32 thoughts on “Crytek’s Artists Showcase CRYENGINE With New Beautiful Forest Maps”

  1. Crytek’s version of SVOGI is called SVOTI, just for the record.

    Also, Nines, I’m assuming you’re going to click the article & scroll down to the comments section, so;

    Found something interesting; check out the CryEngine-powered “Miscreated”, reportedly the first “CryEngine SVOTI-powered Game.” Interestingly enough, the Developers are claiming it doesn’t harm performance, actually, some people are getting boosts from it;

    “This is incorrect information.

    Maybe for SVOGI but this post is on SVOTI from Crytek. SVOTI has no performance issues from the scene being large or small. We use SVOTI on Miscreated and surprisingly users are reporting better framerates than without SVOTI.

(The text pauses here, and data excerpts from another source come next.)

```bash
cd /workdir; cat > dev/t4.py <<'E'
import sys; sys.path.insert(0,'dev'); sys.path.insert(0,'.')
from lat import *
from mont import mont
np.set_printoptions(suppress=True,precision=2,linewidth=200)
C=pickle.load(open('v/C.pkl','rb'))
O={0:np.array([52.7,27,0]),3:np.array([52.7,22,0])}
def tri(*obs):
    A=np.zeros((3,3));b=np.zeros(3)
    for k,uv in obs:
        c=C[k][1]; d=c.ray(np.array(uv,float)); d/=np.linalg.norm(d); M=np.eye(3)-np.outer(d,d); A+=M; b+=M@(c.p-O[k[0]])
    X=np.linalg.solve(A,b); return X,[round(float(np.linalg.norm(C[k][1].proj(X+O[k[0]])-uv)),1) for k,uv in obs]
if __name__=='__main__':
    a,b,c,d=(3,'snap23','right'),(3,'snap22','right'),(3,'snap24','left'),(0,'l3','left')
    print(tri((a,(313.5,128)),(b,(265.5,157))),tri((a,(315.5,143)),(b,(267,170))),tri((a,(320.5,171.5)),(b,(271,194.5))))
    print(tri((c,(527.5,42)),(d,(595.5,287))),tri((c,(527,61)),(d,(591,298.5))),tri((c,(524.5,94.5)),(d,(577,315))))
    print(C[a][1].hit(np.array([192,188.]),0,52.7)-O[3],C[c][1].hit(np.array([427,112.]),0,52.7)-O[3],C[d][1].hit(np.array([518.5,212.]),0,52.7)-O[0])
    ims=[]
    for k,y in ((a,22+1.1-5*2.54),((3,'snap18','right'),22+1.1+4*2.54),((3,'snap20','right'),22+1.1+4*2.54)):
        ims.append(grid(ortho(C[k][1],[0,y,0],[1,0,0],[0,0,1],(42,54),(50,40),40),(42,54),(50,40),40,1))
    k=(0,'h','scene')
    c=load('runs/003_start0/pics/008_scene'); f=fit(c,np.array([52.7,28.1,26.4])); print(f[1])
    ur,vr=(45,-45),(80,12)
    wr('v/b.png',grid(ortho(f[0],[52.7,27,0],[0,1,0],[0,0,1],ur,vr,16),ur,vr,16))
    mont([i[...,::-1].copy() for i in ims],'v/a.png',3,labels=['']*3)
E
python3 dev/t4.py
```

    With SVOTI the world is broken up into a grid as you move through the world the svoti works it’s magic on the grid closest to you. There is no need to render occlusion 10 miles away so it’s only rendered where it’s needed.”

    Seems like Crytek may have actually scored where Epic Games missed.

    P.S. Kingdom Come Deliverance uses it too, as of version 0.5. Sweet.

    1. Cryengine V introduced a lot of fixes to SVOTI which I have listed below. (These are taken from the documentation/release notes)

      SVOGI<–This is what Crytek calls it.

      Fixed: Specular on Eye and Hair Shaders.

      Fixed: Materials memory leaks.

      Fixed: Flickering in multi-GPU mode and fixed point lights support.

      Fixed: Crash on material check-out.

      Fixed: False occlusion from clip volumes.

      Fixed: Potential render target stack corruption.

      Fixed: Missing light bounce form terrain.

      Fixed: LowSpecMode parameter added into sys_spec_Shading.cfg

        1. Well I think they could technically get away with it being called either. Total/Global… these seem more like marketing terms for different variations of the same overall illumination algorithm.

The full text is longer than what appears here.